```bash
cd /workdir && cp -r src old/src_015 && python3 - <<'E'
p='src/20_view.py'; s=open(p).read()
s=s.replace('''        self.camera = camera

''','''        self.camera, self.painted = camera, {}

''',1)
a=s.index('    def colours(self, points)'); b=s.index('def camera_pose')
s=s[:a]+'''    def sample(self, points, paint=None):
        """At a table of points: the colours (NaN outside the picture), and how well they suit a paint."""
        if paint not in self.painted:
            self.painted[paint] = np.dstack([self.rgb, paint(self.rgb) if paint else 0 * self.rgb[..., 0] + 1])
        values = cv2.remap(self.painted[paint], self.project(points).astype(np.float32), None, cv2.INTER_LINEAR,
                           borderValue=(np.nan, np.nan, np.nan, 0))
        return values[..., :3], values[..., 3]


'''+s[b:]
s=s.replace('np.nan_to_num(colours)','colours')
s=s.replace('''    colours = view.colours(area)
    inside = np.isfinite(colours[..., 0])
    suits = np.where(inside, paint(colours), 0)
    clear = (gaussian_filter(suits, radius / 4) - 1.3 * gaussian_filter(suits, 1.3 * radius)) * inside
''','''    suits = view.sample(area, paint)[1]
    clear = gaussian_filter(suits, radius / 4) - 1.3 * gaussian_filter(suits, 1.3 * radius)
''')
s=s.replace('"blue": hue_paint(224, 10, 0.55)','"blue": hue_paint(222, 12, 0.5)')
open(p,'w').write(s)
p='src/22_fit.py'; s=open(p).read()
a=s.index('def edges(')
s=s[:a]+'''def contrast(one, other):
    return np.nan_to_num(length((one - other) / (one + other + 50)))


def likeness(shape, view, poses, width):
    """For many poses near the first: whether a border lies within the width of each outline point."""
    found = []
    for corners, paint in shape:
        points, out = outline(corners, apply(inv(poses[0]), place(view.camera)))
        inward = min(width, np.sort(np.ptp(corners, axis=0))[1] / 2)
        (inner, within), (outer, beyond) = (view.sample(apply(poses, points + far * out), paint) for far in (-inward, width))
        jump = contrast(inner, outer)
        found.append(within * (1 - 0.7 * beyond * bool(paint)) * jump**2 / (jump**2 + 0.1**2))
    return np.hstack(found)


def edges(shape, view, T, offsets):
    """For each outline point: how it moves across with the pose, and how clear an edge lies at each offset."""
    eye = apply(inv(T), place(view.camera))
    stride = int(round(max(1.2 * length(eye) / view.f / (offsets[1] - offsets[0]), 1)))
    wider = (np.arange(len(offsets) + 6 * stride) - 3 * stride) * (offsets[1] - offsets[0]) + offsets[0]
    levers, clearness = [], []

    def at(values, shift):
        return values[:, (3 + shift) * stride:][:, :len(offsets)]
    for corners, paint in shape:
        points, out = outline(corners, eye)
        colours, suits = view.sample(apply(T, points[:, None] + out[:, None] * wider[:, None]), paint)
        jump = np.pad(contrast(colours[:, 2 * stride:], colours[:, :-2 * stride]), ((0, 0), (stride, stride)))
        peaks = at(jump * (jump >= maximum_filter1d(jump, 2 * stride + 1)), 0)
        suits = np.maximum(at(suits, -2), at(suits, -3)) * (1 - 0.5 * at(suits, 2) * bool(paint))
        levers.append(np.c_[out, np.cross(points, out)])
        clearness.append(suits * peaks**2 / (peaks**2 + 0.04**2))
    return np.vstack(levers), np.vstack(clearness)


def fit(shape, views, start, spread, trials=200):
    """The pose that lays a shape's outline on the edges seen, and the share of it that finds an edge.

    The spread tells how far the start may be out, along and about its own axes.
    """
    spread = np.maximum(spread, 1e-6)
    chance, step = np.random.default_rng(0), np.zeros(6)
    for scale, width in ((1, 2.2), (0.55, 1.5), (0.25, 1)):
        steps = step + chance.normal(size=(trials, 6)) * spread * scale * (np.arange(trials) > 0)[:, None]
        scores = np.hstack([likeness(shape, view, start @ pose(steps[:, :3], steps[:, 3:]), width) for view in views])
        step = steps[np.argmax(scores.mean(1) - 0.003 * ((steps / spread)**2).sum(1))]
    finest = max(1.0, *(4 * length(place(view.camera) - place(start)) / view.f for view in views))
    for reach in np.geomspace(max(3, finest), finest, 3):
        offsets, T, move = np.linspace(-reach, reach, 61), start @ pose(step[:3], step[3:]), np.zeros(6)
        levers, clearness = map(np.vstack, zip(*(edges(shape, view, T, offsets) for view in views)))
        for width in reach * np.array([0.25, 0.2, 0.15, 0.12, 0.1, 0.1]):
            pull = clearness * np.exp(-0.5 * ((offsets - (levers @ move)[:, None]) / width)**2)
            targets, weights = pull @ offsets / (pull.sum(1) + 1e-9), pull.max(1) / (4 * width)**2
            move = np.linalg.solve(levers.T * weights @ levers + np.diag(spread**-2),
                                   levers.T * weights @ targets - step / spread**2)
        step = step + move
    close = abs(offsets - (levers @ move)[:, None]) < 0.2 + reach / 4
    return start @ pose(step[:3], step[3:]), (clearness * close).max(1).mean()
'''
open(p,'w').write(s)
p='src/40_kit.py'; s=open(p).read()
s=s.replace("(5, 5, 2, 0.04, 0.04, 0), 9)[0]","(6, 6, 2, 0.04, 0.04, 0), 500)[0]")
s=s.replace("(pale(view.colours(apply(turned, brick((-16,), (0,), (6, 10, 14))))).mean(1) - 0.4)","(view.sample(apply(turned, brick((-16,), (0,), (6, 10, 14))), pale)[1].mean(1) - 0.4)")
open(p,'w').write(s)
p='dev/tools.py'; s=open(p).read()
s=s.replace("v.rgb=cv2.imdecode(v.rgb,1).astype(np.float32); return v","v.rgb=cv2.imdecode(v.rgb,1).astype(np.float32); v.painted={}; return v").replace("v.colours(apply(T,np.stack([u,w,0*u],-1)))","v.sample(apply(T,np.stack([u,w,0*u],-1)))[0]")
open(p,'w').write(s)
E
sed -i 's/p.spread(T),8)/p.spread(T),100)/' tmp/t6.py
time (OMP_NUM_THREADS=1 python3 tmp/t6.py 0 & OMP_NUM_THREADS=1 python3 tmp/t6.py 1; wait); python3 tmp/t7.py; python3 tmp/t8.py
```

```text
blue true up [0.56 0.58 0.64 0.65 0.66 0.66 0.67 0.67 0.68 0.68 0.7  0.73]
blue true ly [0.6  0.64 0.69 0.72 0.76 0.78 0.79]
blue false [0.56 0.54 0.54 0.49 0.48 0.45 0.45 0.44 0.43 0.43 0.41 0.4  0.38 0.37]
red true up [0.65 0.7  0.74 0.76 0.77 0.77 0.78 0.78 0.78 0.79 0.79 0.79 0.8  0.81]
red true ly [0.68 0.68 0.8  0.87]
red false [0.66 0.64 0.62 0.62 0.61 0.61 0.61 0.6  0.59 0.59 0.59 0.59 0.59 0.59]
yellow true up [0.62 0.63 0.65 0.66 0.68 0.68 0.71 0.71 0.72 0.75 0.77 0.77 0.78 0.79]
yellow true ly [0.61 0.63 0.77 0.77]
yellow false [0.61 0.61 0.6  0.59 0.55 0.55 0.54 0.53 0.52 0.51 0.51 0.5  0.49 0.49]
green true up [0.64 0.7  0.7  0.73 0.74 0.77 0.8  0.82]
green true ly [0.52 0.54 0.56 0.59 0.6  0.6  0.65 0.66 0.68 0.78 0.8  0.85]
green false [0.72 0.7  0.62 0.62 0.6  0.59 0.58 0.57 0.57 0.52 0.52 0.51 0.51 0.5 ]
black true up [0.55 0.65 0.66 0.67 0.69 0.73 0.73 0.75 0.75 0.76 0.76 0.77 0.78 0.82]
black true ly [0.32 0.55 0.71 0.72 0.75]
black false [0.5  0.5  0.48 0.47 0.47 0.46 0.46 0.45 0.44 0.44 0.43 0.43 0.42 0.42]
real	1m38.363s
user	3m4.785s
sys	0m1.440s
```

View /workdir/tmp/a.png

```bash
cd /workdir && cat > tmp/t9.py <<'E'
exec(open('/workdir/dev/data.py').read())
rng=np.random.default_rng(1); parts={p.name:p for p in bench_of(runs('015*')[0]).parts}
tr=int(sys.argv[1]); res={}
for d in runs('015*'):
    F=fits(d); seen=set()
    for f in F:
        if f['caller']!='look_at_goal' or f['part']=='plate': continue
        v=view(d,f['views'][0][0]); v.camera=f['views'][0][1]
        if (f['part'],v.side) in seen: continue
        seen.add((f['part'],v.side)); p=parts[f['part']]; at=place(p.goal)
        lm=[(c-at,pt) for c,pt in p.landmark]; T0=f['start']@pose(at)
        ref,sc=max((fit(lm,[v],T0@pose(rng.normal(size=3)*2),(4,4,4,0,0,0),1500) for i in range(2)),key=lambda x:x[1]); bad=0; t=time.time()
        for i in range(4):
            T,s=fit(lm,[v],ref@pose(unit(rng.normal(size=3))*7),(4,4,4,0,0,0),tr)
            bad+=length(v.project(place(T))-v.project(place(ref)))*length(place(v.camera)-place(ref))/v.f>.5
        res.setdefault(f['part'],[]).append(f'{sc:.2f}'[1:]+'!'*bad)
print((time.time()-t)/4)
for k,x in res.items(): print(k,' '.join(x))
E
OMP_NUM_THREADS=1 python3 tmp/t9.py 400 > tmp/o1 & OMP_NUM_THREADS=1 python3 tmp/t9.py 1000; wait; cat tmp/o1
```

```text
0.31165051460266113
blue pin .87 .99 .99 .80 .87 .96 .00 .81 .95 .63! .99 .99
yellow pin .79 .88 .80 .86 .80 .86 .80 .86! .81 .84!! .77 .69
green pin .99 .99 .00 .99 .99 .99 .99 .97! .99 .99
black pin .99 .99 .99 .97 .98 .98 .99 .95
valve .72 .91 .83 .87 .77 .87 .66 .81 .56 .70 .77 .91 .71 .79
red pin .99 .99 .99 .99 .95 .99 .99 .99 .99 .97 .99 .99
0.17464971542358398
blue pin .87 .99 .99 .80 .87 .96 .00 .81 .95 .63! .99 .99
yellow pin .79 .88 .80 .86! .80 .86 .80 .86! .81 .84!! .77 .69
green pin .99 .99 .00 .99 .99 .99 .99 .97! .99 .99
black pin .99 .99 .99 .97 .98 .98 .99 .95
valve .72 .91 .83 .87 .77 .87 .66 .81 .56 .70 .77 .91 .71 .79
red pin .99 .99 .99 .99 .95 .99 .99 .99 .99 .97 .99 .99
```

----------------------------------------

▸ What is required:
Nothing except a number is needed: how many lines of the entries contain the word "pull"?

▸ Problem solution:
2